Gannon nodded, watching Billy’s stony young profile. “Pretty bad odds against him, isn’t it?” he said, more drily than he intended.
Billy’s face turned sullen. “Why, we’ll make a play in here,” he said.
“Not so bad odds in here,” Wash explained. He jerked a thumb and whispered, “Morgan over there is kin to him, I heard; anyway they are partners here. And a charge of buckshot up there,” he went on, indicating the lookout. “Only I hope to God it is birdshot. And count up Morgan’s dealers and barkeeps and who knows what the hell else besides. Morgan is supposed to’ve cut plenty score himself. It is a fair enough shake.”
Cade finished his conversation with Abe and turned to the bar with his back to the others. Calhoun was watching the door, scraping a thumbnail along his boneless nose.
“Billy,” Abe said. “Maybe you and me and Curley and Wash could have a hand of cards over there.”
Billy nodded tautly, and, with Wash and Curley, moved off after Abe. As they sat down in the rear, beyond the piano, a group of miners hurriedly vacated a nearby table. The piano player banged his hands down in a sour chord, and got up too, bumping, in his departure, against Calhoun and Friendly as they moved down to the end of the bar, and apologizing profusely. Pony Benner swaggered over toward the lookout’s stand. Men were crowding out the door.

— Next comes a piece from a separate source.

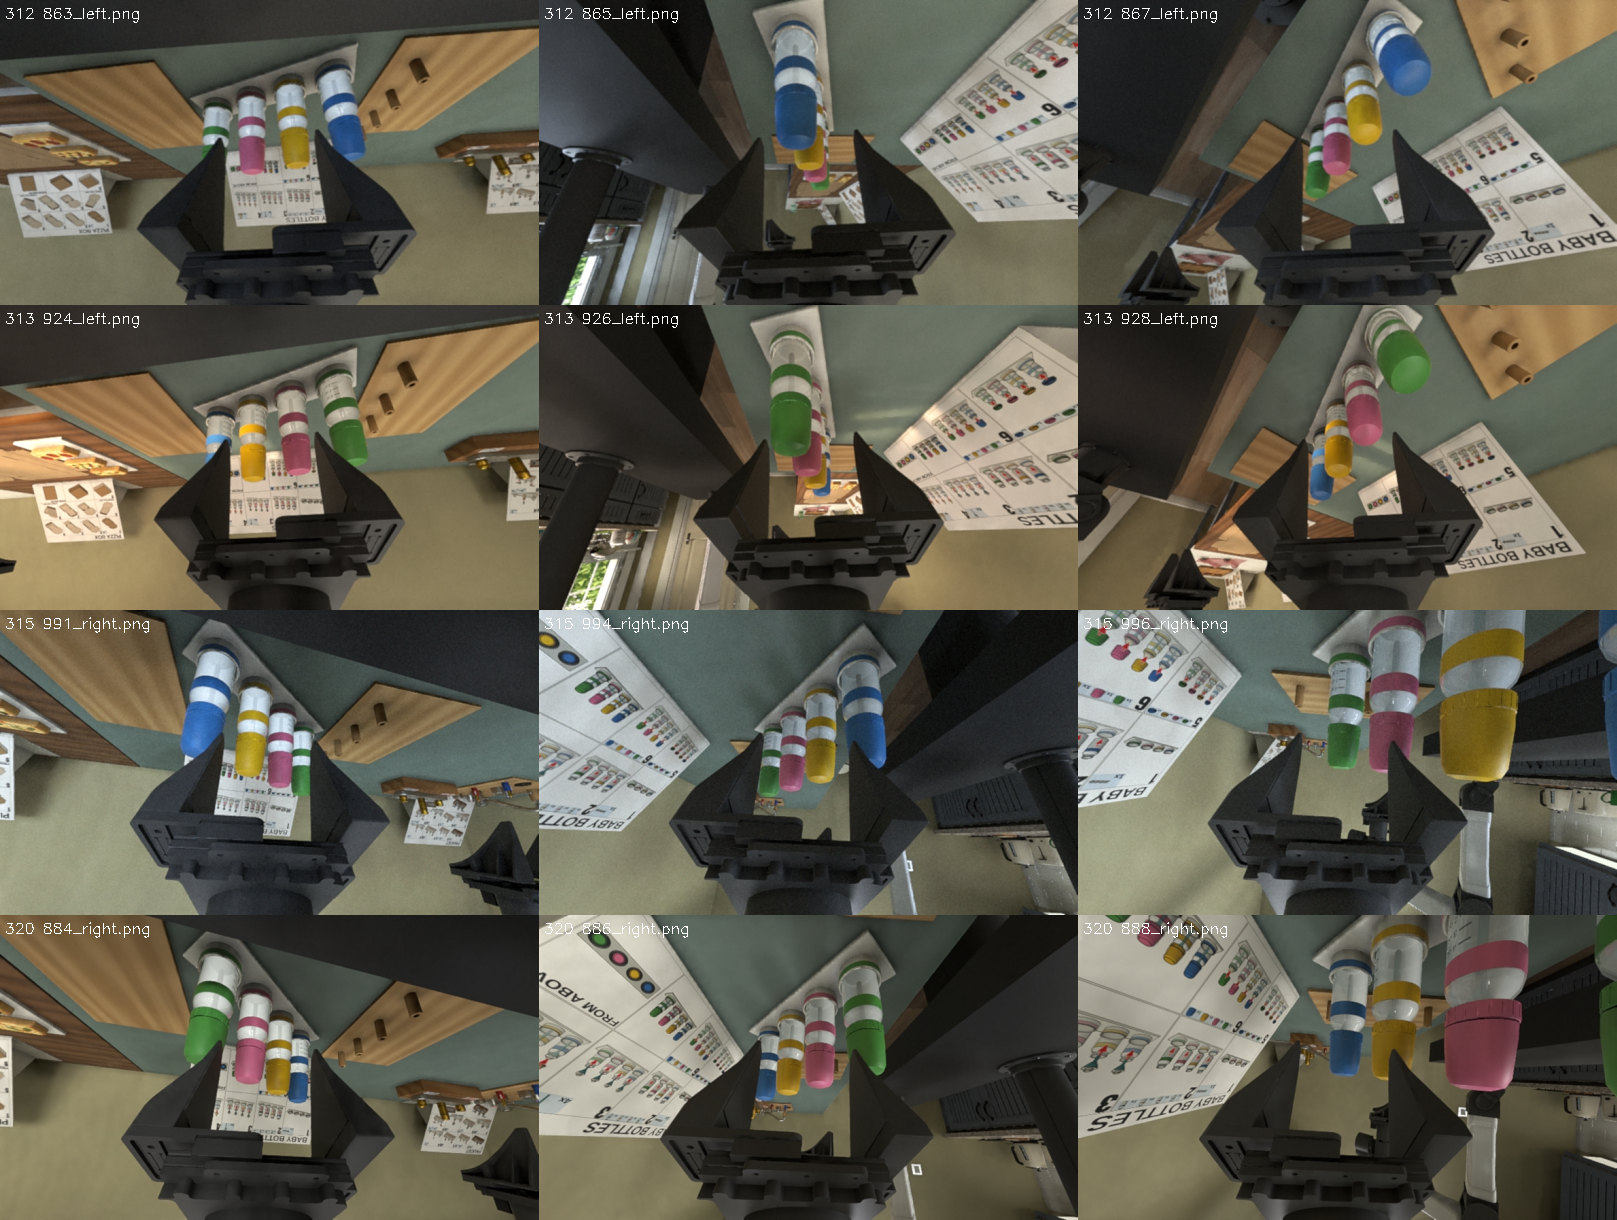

Gannon felt leaden as he stood alone against the bar, watching, in the mirror, McQuown’s disposition of his men. At the table Billy sat facing the bar, with Abe and Wash on either side of him, Curley across from him, back to the room. So it would be Billy. He remembered that his father, dying, had charged him with watching out for Billy until Billy was grown. But Billy had grown too fast for him, and already Deputy Jim Brown was dead by Billy’s six-shooter. His responsibility had been long ago dissolved in incapacity, and now the dread he felt as he stared into the mirror was more disgust and hopelessness than fear. He had fled this hard and aimless callousness where a human life was only a part of a game, and never, so far as he had seen, a fair game. He had thought he could escape it by fleeing it. But he could not escape having been one of McQuown’s, nor the nightmare-crowded memory of what they had done, himself as much as any of them, one day six months ago, in Rattlesnake Canyon just over the border; and he could not escape himself.